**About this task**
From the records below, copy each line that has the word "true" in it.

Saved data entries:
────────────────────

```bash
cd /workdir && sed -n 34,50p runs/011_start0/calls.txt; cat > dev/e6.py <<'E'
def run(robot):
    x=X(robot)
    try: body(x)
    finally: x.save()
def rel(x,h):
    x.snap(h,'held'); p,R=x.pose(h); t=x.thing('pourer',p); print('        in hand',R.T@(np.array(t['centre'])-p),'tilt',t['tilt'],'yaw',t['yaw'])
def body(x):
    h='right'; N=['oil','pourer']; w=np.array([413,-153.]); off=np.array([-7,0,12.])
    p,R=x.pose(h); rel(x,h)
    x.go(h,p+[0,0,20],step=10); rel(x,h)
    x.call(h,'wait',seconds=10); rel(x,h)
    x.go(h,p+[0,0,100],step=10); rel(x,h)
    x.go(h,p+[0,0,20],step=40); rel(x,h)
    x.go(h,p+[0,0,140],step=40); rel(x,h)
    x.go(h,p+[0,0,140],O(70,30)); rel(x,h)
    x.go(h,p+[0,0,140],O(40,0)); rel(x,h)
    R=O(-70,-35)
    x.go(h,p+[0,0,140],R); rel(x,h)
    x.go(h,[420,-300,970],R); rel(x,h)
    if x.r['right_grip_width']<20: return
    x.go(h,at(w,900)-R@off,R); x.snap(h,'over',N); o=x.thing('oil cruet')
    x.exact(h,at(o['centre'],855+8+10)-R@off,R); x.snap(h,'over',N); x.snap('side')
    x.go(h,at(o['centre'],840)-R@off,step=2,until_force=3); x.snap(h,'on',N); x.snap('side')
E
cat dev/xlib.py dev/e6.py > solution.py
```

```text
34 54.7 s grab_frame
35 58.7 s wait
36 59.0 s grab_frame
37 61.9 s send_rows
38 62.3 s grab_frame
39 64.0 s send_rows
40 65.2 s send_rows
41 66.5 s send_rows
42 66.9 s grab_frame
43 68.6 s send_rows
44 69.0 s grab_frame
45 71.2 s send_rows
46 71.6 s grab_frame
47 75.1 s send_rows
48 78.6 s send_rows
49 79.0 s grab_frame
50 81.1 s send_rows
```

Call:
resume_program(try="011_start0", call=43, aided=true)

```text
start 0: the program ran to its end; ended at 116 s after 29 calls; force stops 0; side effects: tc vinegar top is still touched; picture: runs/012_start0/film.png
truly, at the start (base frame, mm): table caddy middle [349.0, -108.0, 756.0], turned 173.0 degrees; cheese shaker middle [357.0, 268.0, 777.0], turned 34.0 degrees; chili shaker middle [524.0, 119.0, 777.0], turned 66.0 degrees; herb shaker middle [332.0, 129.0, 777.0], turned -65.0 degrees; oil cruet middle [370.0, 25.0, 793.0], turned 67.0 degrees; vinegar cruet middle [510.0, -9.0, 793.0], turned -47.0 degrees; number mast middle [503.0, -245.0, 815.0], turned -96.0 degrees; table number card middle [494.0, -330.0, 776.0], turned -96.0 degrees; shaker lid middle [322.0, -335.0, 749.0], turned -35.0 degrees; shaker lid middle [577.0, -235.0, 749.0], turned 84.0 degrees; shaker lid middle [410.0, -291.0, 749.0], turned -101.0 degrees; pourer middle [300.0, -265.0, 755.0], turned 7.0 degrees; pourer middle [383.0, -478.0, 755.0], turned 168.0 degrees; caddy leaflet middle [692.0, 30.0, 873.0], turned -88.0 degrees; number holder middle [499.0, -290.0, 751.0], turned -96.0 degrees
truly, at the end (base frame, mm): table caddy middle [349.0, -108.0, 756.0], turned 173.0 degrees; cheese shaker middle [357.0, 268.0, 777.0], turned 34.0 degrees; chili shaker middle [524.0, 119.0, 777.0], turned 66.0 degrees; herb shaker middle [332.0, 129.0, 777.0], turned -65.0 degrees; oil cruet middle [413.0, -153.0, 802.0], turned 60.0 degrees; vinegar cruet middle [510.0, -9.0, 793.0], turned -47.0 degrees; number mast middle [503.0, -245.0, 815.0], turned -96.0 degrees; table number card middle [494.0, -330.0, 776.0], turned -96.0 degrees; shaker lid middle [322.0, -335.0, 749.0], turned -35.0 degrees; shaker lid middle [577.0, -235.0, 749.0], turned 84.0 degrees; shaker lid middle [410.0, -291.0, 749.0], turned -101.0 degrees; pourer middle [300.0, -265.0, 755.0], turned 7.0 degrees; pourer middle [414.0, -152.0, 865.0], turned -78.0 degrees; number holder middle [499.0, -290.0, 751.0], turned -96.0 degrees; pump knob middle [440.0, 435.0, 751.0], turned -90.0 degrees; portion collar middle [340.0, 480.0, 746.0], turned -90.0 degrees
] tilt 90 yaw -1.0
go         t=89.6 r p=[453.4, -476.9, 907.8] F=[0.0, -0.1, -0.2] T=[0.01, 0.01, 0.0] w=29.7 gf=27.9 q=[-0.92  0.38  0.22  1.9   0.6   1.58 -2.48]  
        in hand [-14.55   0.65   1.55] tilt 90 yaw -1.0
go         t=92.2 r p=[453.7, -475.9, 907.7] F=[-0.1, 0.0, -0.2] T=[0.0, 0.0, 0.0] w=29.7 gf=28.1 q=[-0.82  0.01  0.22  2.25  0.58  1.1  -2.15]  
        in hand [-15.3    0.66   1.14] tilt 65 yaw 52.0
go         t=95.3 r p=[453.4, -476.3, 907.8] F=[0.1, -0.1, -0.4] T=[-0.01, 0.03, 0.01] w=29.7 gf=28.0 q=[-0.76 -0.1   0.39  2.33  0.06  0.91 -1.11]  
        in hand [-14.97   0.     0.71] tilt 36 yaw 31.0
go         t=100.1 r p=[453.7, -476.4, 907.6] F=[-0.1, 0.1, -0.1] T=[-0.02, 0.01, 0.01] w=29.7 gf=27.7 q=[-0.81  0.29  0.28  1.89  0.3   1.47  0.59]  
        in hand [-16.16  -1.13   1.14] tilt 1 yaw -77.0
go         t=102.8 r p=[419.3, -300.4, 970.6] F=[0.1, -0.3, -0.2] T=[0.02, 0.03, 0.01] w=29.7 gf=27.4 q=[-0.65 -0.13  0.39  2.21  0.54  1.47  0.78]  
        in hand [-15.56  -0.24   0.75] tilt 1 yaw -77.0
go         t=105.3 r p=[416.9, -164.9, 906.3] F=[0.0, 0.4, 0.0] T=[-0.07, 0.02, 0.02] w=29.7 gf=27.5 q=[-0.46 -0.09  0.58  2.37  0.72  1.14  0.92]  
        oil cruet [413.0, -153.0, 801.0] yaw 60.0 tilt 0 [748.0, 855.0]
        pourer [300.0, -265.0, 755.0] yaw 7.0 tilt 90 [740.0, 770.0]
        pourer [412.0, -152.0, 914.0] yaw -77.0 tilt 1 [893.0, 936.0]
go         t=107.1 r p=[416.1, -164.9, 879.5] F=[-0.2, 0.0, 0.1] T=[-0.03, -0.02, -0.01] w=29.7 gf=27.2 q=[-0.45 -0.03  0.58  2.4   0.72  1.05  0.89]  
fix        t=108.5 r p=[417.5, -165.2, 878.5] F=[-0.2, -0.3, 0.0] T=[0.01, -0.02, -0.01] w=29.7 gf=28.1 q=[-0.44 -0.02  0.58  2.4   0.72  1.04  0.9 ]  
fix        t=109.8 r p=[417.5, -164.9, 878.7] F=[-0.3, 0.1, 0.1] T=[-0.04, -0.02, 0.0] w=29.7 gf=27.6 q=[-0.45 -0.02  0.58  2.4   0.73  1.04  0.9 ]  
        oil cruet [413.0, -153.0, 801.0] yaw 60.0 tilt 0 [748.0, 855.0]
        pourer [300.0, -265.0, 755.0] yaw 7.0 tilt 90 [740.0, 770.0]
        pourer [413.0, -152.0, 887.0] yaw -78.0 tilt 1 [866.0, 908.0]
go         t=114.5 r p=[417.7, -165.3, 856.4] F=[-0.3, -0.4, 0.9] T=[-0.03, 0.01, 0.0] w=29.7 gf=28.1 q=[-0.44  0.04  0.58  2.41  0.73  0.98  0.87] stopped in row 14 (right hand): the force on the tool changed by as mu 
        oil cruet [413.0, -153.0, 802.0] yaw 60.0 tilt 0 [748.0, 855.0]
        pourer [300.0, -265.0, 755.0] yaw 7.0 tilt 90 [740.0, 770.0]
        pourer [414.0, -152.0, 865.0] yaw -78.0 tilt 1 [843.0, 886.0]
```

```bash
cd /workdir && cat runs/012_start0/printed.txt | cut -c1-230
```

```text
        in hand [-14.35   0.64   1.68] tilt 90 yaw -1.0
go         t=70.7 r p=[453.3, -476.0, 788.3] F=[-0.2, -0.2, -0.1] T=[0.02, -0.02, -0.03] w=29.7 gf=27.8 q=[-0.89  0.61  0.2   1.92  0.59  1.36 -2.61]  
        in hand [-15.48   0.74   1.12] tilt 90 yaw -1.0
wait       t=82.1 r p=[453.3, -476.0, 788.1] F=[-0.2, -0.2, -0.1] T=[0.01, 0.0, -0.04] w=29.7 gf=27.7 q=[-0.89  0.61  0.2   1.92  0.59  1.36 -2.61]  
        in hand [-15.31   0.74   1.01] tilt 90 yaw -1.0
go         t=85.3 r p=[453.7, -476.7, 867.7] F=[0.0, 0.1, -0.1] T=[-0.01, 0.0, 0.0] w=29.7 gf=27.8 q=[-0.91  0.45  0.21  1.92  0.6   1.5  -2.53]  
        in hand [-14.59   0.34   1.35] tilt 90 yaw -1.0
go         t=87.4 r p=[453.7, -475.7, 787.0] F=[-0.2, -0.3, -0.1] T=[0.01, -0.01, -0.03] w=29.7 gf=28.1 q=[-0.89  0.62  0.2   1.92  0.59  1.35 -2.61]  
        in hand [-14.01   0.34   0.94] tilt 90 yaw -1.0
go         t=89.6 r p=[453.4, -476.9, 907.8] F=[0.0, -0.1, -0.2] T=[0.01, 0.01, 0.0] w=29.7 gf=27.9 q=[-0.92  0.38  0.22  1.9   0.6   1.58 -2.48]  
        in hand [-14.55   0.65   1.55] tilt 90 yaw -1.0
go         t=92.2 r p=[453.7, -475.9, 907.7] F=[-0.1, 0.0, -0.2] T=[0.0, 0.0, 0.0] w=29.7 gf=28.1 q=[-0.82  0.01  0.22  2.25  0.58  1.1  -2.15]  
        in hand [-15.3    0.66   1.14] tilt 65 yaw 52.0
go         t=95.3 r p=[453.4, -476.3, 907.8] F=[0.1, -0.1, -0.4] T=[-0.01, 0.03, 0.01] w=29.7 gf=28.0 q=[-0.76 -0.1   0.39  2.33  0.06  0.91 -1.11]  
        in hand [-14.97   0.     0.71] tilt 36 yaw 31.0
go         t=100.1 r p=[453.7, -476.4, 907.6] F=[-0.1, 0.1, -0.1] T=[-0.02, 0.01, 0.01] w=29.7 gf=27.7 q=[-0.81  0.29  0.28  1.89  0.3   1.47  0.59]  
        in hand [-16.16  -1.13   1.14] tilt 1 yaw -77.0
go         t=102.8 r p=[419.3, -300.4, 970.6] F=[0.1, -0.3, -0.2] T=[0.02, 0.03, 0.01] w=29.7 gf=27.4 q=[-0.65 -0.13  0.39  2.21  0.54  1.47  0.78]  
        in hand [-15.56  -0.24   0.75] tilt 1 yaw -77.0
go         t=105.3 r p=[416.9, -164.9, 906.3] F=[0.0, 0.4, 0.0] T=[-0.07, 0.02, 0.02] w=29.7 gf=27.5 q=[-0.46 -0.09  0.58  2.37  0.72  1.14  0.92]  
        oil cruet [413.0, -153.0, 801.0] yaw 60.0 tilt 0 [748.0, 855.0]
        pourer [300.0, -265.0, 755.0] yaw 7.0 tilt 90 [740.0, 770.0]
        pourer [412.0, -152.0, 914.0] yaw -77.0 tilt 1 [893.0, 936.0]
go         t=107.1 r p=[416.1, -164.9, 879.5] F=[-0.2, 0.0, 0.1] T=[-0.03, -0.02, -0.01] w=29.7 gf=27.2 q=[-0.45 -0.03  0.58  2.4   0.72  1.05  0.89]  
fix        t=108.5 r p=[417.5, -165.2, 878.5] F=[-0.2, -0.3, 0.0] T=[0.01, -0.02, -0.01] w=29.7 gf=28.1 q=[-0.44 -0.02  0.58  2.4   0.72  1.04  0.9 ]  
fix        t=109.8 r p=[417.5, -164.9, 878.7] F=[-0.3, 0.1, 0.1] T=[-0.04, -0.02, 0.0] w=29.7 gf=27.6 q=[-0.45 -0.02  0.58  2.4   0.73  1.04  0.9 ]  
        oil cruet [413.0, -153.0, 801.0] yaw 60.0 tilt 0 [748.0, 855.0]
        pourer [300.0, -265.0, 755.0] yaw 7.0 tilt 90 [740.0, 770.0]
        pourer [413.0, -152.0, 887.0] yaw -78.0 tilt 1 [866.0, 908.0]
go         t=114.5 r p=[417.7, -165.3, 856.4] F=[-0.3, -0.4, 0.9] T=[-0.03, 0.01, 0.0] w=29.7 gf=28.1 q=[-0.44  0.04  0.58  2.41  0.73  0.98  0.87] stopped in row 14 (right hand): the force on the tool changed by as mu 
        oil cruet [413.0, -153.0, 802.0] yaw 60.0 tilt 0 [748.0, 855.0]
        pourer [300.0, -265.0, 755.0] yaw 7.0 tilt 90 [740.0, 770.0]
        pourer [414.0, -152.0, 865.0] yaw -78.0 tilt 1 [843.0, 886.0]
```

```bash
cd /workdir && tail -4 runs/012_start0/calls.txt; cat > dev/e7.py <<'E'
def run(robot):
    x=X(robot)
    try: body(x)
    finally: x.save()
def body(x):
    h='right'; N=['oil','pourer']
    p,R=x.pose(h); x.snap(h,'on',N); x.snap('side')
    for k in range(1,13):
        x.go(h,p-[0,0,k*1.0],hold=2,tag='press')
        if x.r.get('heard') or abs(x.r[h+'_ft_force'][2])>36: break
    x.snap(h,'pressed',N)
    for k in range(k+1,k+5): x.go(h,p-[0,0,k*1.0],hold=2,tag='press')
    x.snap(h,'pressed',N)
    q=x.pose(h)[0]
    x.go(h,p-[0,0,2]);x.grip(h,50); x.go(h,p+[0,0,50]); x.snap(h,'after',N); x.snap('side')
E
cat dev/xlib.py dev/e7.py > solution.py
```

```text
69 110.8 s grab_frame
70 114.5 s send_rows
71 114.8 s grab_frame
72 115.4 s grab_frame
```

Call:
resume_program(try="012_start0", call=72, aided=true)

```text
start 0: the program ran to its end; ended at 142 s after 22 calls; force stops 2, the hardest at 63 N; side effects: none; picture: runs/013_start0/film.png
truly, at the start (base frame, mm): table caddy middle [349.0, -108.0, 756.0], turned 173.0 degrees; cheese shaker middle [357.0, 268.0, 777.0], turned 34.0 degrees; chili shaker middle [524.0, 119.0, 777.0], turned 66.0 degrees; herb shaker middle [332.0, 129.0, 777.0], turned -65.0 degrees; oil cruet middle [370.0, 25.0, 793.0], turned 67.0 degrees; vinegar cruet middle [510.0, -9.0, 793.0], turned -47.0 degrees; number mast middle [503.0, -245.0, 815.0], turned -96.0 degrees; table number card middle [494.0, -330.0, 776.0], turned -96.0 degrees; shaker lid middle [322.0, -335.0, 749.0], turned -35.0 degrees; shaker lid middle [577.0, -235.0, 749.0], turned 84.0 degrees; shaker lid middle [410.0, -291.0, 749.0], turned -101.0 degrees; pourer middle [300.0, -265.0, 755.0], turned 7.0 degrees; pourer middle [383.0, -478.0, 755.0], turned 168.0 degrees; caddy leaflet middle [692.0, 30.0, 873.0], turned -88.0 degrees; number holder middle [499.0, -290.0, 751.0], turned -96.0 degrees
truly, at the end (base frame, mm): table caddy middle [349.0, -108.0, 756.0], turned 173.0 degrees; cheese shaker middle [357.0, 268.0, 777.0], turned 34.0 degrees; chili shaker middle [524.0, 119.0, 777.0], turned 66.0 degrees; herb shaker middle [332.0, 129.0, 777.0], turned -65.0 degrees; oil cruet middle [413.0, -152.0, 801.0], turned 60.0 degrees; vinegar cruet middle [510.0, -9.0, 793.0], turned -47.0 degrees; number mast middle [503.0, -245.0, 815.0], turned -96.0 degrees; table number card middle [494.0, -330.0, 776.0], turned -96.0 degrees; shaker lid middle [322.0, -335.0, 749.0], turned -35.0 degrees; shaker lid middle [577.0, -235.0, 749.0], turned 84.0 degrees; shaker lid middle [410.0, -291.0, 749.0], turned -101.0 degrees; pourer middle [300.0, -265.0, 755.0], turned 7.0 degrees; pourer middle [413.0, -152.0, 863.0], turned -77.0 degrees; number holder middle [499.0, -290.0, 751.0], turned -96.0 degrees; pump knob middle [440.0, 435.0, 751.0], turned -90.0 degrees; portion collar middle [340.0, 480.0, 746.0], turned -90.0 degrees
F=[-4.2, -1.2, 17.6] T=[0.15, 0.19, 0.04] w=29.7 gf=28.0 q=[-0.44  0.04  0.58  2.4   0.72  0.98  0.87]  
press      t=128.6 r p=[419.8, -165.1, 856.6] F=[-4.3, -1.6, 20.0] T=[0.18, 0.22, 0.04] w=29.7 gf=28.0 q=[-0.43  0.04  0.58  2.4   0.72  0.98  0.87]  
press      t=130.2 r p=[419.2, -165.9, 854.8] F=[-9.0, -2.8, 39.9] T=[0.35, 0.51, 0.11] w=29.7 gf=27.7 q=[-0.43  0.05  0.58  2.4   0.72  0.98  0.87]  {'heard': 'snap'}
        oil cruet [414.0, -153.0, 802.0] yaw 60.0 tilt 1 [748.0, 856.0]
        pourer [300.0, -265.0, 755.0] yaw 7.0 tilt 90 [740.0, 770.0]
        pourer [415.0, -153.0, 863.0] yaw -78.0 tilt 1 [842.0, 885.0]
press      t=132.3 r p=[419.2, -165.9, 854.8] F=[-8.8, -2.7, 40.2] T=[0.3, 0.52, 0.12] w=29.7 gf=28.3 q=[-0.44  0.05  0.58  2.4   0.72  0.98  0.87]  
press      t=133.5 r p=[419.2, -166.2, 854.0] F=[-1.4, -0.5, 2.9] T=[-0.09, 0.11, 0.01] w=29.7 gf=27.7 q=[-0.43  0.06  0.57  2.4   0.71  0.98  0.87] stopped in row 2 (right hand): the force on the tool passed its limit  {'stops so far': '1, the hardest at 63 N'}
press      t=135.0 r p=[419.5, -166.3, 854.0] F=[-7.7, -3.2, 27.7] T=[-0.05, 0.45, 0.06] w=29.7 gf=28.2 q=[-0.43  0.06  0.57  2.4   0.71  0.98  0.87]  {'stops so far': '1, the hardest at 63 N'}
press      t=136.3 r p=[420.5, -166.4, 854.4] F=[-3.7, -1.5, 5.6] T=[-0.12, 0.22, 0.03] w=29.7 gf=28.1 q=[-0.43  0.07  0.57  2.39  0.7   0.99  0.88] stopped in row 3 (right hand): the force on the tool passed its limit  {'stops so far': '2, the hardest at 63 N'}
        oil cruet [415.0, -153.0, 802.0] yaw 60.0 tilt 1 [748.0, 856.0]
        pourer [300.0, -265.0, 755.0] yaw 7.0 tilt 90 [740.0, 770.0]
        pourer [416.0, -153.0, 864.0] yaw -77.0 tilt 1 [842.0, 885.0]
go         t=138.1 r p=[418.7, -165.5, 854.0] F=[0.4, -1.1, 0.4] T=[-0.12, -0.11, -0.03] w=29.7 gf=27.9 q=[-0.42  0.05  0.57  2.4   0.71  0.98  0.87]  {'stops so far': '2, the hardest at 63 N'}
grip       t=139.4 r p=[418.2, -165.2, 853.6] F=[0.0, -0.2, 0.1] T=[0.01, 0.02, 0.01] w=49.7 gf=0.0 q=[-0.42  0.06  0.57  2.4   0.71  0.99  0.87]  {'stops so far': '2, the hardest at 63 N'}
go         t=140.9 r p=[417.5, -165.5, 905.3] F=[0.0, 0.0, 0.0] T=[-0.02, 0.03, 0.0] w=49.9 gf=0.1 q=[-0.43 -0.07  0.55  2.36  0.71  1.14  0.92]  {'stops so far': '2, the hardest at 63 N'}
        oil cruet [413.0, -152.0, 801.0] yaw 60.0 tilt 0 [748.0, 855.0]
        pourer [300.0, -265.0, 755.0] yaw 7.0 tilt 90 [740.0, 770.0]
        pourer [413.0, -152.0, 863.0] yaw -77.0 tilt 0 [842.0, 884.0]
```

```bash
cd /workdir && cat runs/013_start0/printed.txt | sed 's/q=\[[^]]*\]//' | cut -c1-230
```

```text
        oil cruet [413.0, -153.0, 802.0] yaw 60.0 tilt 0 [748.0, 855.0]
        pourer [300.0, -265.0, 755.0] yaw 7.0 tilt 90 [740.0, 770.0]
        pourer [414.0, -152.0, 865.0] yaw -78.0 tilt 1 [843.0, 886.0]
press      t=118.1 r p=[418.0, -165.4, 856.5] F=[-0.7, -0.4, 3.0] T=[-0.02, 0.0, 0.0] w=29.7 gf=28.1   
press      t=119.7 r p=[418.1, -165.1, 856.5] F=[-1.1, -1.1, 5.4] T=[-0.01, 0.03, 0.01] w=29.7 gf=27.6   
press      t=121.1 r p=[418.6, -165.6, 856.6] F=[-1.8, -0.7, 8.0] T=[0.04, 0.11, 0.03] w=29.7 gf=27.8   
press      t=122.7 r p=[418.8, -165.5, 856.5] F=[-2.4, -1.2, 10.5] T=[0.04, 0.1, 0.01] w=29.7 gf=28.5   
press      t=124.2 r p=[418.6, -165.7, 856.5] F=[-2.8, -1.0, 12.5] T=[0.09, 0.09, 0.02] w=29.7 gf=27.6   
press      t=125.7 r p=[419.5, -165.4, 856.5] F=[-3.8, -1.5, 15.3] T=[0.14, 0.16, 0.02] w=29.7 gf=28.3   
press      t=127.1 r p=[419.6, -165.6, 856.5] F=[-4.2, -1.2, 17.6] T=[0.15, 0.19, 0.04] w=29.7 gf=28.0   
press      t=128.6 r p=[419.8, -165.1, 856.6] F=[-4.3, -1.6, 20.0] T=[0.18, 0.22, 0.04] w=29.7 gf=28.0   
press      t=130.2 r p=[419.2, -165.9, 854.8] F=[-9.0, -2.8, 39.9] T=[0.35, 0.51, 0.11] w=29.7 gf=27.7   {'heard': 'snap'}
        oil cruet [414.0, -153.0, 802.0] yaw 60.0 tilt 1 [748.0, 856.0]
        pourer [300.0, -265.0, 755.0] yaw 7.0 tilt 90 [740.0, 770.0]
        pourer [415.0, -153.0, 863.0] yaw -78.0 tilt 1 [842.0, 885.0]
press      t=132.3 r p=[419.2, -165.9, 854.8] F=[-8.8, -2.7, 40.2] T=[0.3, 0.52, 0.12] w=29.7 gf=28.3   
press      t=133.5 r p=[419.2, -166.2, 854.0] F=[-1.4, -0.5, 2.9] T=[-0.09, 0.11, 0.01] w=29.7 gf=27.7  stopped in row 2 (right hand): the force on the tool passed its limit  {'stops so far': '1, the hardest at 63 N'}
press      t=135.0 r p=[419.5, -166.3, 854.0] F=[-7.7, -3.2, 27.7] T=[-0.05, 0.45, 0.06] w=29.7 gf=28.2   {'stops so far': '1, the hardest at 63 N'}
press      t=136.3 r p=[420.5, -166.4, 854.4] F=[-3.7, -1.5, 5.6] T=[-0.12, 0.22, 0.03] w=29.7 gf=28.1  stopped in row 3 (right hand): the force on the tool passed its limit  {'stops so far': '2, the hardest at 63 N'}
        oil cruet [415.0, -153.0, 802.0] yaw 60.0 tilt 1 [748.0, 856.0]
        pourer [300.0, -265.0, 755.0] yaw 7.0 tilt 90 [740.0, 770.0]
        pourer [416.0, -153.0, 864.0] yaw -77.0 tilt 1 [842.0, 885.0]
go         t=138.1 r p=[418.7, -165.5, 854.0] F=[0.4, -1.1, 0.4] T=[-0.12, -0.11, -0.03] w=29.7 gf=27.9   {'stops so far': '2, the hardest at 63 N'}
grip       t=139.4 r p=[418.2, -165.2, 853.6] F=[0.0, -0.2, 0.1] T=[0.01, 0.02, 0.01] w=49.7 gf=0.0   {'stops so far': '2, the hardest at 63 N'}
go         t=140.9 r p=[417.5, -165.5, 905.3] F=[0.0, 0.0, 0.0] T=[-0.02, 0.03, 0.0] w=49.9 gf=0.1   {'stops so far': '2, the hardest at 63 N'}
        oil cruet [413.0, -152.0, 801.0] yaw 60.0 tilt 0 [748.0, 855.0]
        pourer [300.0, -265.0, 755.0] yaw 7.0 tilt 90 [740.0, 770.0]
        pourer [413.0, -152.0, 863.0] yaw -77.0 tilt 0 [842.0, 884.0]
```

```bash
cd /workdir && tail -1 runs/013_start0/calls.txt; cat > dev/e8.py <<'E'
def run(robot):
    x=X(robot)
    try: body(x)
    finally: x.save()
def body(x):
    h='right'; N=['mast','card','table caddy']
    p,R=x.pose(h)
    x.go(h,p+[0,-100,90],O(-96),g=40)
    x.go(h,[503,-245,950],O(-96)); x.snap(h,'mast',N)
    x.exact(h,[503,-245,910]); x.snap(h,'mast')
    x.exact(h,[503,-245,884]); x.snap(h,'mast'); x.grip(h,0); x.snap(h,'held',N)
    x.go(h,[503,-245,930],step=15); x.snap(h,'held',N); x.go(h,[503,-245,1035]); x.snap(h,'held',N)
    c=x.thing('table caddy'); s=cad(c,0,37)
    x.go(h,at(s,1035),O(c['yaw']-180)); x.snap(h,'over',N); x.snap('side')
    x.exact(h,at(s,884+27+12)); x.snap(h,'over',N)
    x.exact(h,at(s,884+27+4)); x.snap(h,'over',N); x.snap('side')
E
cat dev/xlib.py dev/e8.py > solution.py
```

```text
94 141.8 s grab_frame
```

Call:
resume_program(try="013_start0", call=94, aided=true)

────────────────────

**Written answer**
resume_program(try="011_start0", call=43, aided=true)
resume_program(try="012_start0", call=72, aided=true)
resume_program(try="013_start0", call=94, aided=true)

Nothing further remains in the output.